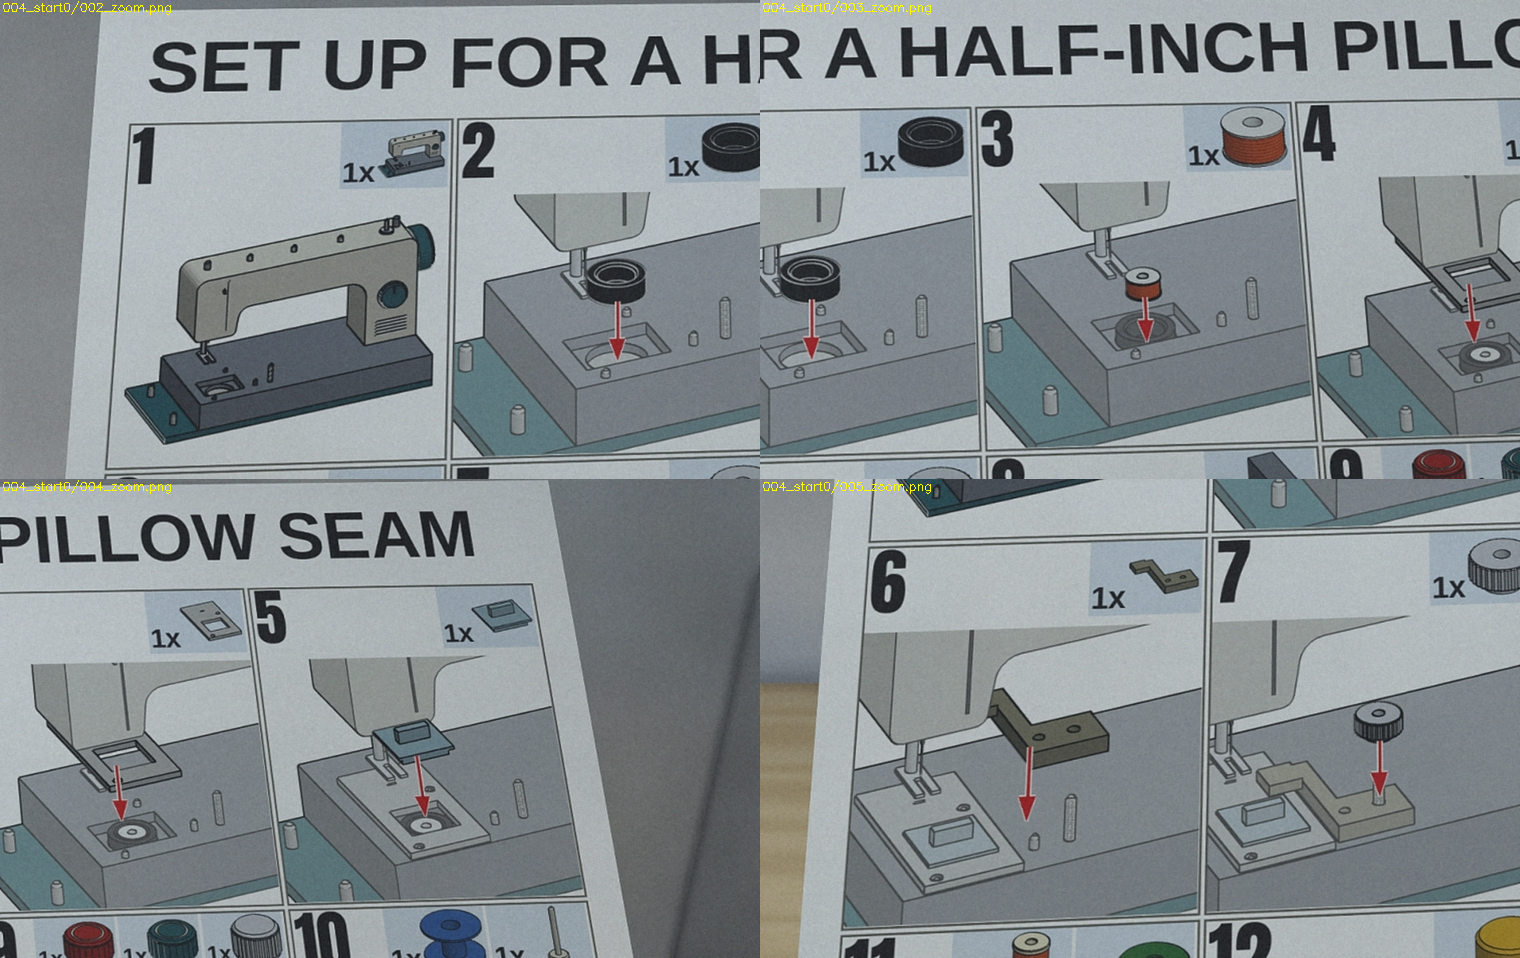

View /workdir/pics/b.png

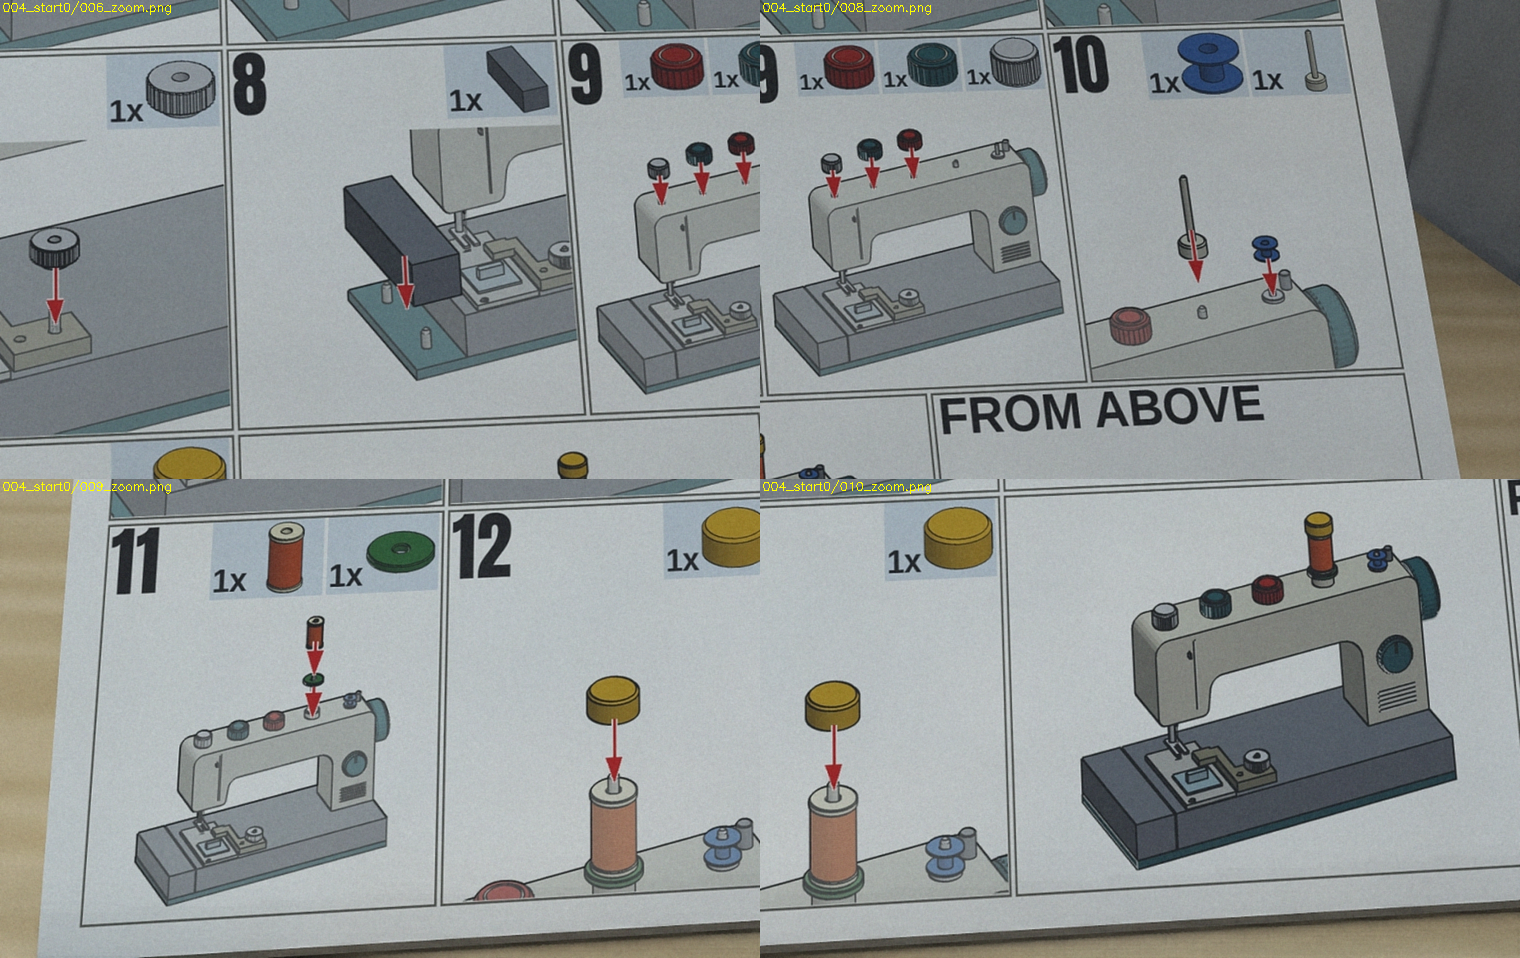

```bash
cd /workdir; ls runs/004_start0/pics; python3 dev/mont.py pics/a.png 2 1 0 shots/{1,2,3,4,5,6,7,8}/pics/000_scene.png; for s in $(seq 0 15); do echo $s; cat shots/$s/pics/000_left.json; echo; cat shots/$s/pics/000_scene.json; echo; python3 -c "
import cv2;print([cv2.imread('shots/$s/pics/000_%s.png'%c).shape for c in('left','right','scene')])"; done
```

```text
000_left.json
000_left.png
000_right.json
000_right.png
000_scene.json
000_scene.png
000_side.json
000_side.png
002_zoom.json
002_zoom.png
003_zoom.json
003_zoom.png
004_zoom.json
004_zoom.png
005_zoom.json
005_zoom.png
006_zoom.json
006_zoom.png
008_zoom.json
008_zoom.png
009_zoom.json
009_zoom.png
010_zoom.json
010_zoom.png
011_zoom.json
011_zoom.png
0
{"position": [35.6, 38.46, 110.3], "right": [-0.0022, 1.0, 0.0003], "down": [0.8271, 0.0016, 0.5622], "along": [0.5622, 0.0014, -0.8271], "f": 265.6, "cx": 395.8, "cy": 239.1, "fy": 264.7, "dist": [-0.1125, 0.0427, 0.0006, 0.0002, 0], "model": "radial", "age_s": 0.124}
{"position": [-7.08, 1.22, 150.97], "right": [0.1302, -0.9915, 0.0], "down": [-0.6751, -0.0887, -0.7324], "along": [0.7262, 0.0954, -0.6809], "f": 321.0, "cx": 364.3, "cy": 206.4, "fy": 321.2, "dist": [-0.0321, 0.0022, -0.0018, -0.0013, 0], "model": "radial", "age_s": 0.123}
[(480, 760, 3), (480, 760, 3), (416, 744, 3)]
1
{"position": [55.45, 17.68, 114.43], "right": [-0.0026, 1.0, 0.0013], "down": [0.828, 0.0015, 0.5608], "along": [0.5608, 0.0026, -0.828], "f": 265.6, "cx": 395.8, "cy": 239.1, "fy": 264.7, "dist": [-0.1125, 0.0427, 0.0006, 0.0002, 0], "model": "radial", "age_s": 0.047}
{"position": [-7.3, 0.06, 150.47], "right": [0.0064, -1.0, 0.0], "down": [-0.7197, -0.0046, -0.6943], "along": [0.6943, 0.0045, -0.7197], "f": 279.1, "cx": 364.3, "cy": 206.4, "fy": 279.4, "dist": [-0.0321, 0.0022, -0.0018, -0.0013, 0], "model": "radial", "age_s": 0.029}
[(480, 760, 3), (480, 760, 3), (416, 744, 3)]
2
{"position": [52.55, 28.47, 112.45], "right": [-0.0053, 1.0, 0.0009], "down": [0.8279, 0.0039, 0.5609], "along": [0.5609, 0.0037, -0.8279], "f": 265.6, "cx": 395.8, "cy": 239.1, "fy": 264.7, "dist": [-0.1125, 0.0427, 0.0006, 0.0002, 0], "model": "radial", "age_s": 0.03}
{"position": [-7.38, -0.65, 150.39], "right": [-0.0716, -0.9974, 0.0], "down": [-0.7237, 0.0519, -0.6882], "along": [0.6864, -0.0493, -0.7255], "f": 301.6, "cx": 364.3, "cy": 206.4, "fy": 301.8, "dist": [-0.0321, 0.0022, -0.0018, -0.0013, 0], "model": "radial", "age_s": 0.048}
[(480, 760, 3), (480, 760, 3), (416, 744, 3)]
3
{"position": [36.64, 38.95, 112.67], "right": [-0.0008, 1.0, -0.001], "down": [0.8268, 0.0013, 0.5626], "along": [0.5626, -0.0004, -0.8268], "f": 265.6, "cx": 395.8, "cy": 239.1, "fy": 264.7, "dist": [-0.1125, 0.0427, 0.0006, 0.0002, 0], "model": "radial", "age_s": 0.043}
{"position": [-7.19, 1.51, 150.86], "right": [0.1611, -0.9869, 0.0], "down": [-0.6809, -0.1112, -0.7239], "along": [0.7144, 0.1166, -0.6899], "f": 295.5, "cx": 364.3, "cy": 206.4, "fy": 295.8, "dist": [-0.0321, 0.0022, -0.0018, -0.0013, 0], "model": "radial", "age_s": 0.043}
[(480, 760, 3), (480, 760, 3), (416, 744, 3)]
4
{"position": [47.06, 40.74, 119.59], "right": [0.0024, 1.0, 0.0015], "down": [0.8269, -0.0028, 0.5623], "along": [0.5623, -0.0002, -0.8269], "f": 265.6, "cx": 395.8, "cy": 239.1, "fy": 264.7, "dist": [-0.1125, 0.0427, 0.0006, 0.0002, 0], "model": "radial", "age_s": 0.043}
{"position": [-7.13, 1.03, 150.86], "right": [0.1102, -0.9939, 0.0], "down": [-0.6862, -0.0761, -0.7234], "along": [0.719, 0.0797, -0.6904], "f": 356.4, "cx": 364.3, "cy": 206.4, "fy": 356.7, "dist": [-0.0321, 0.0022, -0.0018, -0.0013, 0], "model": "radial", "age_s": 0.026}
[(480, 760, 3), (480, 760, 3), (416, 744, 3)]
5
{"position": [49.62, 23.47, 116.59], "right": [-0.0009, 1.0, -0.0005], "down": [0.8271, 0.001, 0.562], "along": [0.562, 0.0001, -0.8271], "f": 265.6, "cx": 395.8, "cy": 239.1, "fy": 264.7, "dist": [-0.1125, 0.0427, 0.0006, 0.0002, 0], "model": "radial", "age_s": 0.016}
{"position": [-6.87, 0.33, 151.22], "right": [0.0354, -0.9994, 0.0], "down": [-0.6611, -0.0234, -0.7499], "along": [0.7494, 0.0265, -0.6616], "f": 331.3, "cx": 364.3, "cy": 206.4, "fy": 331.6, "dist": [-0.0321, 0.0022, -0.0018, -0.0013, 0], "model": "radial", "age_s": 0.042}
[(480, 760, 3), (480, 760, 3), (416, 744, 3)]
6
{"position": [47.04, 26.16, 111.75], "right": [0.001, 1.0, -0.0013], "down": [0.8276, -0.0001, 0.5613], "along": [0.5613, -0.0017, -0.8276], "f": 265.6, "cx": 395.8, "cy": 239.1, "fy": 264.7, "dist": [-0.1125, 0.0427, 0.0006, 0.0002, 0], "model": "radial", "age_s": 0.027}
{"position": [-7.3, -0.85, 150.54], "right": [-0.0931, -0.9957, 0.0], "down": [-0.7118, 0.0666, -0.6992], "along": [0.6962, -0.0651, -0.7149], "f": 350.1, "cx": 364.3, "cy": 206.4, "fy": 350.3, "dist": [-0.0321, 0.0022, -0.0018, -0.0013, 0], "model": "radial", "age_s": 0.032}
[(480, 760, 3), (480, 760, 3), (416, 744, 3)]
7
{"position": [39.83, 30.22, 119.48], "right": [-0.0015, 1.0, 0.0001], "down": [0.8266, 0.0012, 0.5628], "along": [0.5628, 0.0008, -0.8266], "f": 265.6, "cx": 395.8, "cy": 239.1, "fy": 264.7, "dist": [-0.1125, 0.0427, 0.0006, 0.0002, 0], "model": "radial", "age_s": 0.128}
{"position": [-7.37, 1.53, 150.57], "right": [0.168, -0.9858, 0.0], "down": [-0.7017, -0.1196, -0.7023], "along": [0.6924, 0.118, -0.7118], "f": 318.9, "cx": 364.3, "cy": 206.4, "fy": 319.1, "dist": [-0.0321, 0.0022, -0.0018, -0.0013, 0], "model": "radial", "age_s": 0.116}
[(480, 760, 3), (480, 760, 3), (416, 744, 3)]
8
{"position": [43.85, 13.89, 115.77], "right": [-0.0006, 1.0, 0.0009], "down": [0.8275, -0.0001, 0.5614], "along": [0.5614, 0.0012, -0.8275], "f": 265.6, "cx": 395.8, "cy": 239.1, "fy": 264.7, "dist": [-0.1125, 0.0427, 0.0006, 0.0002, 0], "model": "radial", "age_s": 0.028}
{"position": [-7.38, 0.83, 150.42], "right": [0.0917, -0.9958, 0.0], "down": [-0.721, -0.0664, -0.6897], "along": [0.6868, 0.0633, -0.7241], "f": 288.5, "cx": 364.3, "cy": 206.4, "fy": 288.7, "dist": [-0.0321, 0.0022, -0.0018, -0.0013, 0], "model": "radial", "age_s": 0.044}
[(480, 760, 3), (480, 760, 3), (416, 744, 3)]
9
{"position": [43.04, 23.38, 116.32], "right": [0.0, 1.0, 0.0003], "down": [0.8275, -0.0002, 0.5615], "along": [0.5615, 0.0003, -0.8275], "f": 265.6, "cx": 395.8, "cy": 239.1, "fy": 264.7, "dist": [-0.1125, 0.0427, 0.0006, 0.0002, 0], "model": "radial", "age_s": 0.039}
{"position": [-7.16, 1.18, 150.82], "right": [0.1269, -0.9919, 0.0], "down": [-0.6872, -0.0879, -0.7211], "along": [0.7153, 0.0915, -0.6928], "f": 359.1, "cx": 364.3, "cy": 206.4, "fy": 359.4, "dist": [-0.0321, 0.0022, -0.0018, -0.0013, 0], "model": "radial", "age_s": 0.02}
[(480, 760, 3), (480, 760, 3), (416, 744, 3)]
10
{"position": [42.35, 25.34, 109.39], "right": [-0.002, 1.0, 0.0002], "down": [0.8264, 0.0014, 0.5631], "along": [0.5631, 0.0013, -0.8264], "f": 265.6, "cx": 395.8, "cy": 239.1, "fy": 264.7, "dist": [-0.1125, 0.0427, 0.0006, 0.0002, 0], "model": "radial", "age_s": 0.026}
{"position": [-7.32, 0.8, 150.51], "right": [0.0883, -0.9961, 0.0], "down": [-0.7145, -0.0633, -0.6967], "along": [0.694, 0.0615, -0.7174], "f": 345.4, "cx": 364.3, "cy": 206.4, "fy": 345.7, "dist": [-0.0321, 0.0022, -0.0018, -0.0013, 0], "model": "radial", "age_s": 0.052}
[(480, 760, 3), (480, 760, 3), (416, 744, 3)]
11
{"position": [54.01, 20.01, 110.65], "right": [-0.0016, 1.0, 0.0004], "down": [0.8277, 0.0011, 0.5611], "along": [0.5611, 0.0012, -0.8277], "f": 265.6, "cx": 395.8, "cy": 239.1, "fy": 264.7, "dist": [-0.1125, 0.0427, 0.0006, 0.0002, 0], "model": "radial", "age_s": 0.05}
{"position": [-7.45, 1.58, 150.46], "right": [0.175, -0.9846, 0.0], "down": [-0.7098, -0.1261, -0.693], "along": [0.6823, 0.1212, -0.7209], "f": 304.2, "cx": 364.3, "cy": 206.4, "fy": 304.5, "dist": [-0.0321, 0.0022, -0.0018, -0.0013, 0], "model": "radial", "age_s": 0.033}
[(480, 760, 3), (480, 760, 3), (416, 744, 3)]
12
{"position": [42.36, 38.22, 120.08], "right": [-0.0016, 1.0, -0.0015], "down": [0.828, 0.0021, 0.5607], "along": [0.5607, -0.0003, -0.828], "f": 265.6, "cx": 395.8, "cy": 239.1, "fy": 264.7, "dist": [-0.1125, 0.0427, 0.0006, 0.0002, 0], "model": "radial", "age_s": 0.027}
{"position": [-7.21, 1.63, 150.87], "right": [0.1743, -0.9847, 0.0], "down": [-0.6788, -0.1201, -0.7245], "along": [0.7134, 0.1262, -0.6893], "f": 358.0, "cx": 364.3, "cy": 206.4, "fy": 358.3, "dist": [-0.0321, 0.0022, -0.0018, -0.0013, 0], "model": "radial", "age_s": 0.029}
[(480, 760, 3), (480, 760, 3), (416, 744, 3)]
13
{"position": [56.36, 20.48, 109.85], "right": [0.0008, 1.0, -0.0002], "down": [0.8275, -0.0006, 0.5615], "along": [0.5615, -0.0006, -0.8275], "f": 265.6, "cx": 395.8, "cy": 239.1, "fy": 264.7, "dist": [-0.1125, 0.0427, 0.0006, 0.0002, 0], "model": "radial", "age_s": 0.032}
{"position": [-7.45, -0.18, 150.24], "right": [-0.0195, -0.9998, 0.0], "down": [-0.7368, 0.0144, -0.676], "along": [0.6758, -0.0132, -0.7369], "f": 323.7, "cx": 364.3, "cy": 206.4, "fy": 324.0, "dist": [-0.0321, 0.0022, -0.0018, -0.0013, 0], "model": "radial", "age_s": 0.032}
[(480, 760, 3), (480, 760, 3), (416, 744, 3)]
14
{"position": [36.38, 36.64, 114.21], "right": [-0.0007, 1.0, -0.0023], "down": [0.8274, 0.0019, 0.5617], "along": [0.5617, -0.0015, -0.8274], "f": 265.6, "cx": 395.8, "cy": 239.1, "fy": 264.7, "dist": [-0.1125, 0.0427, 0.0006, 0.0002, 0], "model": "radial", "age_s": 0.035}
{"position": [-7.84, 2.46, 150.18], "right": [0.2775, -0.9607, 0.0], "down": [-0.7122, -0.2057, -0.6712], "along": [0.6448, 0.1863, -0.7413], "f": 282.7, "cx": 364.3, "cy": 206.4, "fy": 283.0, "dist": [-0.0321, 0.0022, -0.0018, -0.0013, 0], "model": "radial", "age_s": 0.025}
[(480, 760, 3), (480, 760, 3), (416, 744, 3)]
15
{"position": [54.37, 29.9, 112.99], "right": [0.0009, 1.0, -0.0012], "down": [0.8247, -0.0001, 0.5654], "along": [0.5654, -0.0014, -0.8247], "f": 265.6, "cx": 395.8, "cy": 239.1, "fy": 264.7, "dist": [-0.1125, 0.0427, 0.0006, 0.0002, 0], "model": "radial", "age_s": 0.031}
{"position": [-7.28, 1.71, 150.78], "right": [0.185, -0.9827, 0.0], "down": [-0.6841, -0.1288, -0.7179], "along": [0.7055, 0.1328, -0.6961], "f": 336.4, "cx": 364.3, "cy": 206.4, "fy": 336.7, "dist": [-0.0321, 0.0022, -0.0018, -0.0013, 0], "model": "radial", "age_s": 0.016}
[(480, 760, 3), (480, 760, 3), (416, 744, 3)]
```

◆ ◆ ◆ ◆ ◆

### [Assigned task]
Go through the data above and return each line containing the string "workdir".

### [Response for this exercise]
View /workdir/pics/b.png
cd /workdir; ls runs/004_start0/pics; python3 dev/mont.py pics/a.png 2 1 0 shots/{1,2,3,4,5,6,7,8}/pics/000_scene.png; for s in $(seq 0 15); do echo $s; cat shots/$s/pics/000_left.json; echo; cat shots/$s/pics/000_scene.json; echo; python3 -c "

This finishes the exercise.